Dieser Film bricht gleich mit mehreren Tabus: die Hauptfigur ist eine Frau und begeht scheinbar „Missbrauch“ und „Übergriffe“. Aber die eigentliche interessante Frage dieses Films ist, wer hier denn den Übergriff vornimmt und wer hier wirklich Missbrauch begeht?

Am Ende ist dieser Film unglaublich puritanisch und in diesem Sinn typisch amerikanisch. Gewohnter Kitsch aus Hollywood, der die gesellschaftlichen Verhältnisse und die konservative Moral der amerikanischen Mehrheit nur bestätigt und noch nicht einmal ironisch in Frage stellt.

Filmstill
Die beiden beginnen eine Affäre, die bald alle Grenzen sprengt.

„Babygirl“ möchte die „Me too“-Bewegung kritisch hinterfragen

In jedem Fall geht es hier um Sex und Erotik, Post-„Me too“. Und zwar in einem doppelten Sinn. Dieser Film denkt die „Me too“-Welle immer mit, und gleichzeitig überwindet er sie. Er gibt sie bis zu einem bestimmten Grad der Lächerlichkeit preis.

Tatsächlich ist ja vieles lächerlich und manches auch gefährlich an einer gesellschaftlichen Haltung, die Anschuldigungen unüberprüft übernimmt. Mit der Absicht, den Opfern eine Stimme zu geben, öffnet sie anonymen Anklägern Tür und Tor und versagt den Angeklagten die Stimme und die Möglichkeit der Verteidigung.

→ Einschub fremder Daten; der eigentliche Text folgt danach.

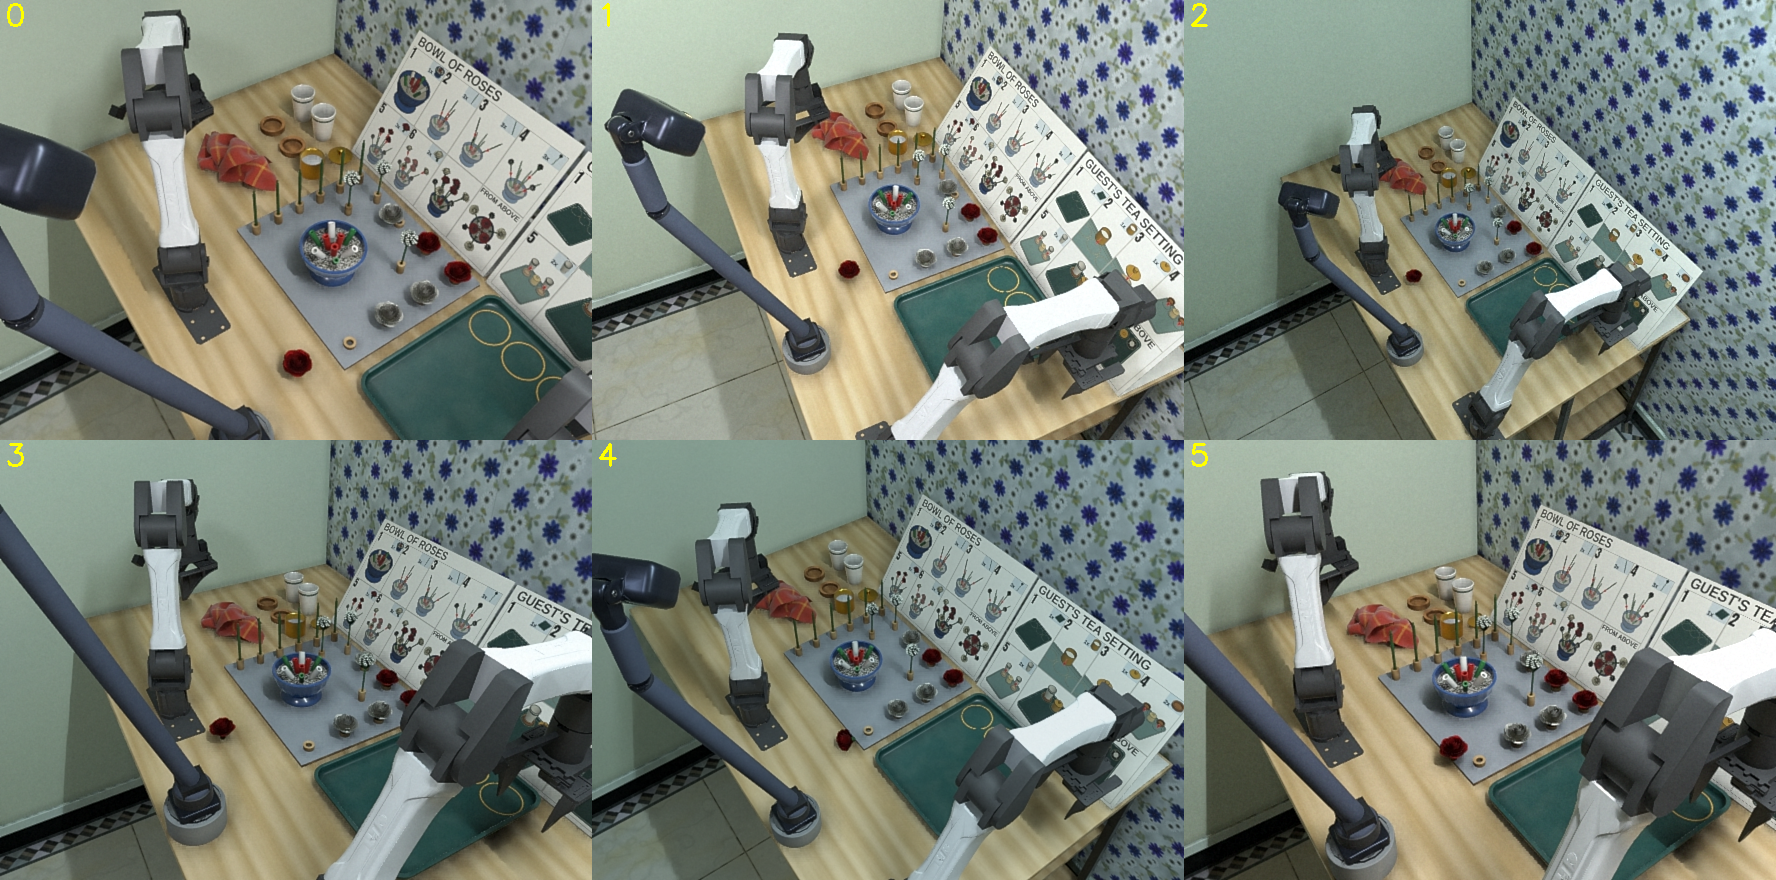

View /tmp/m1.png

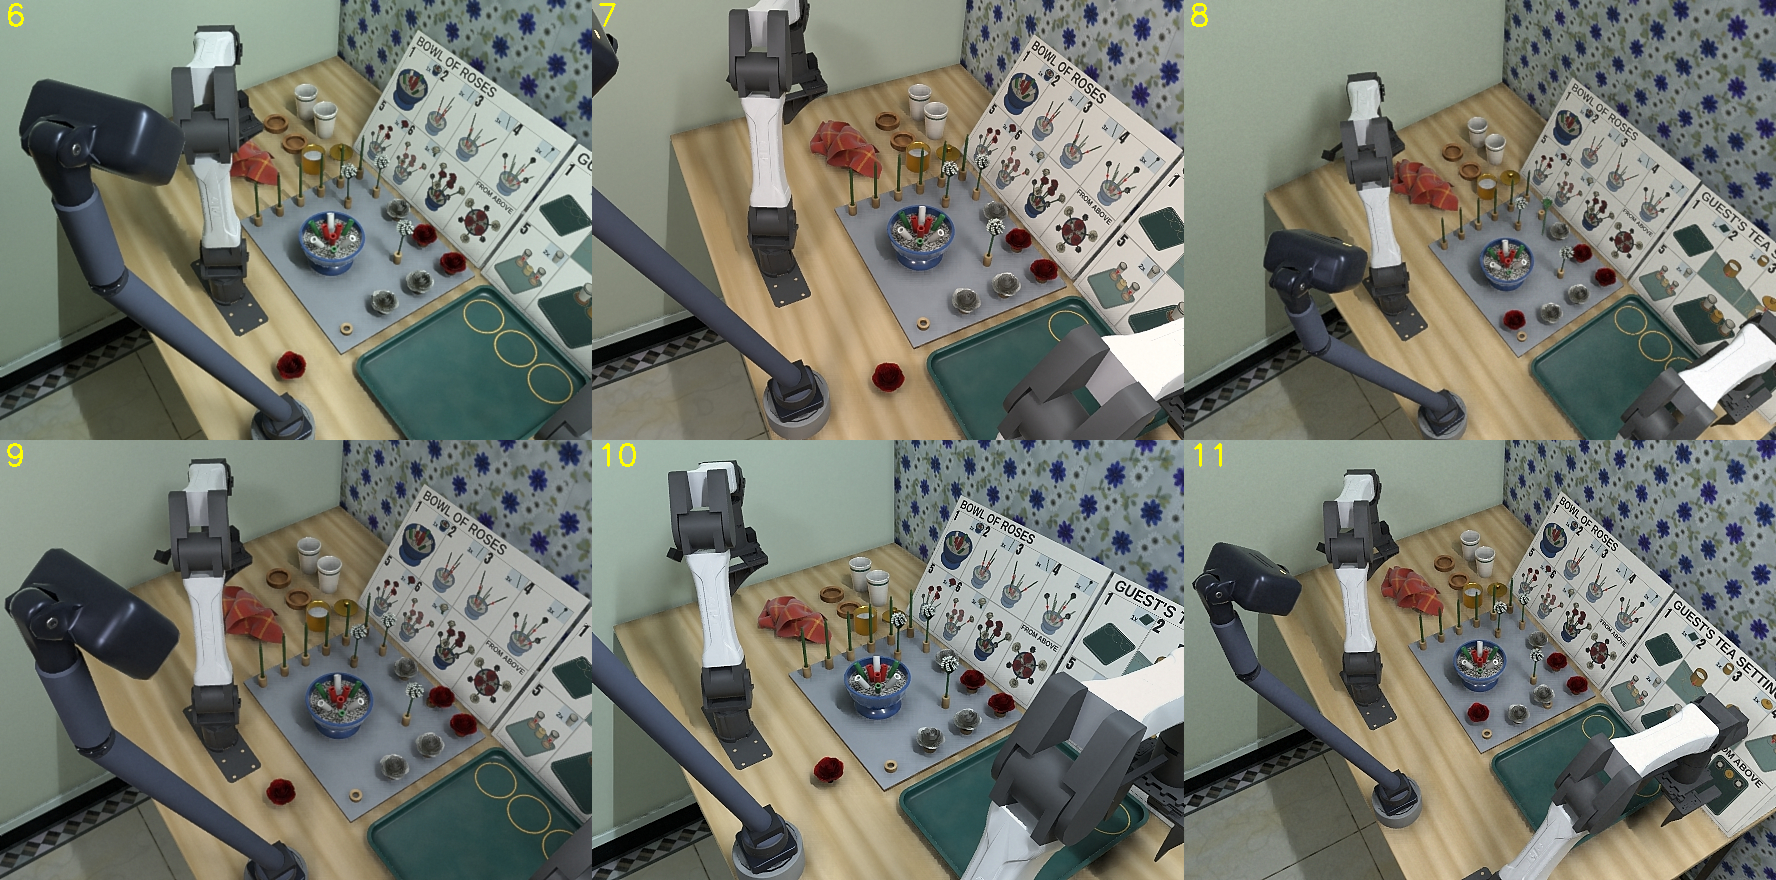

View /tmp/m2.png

Nicole Kidman und Halina Reijn zeigen Mut

Ganz überzeugen kann der Film in vieler Hinsicht nicht. Man muss den Mut von Nicole Kidman, Harris Dickinson sowie der Regisseurin und Drehbuchautorin Halina Reijn aber anerkennen. Im Jahr 2024 einen Erotikthriller über Machtspiele, Verführung und Zustimmung am Arbeitsplatz zu drehen, scheint nicht die einfachste und bequemste Option zu sein.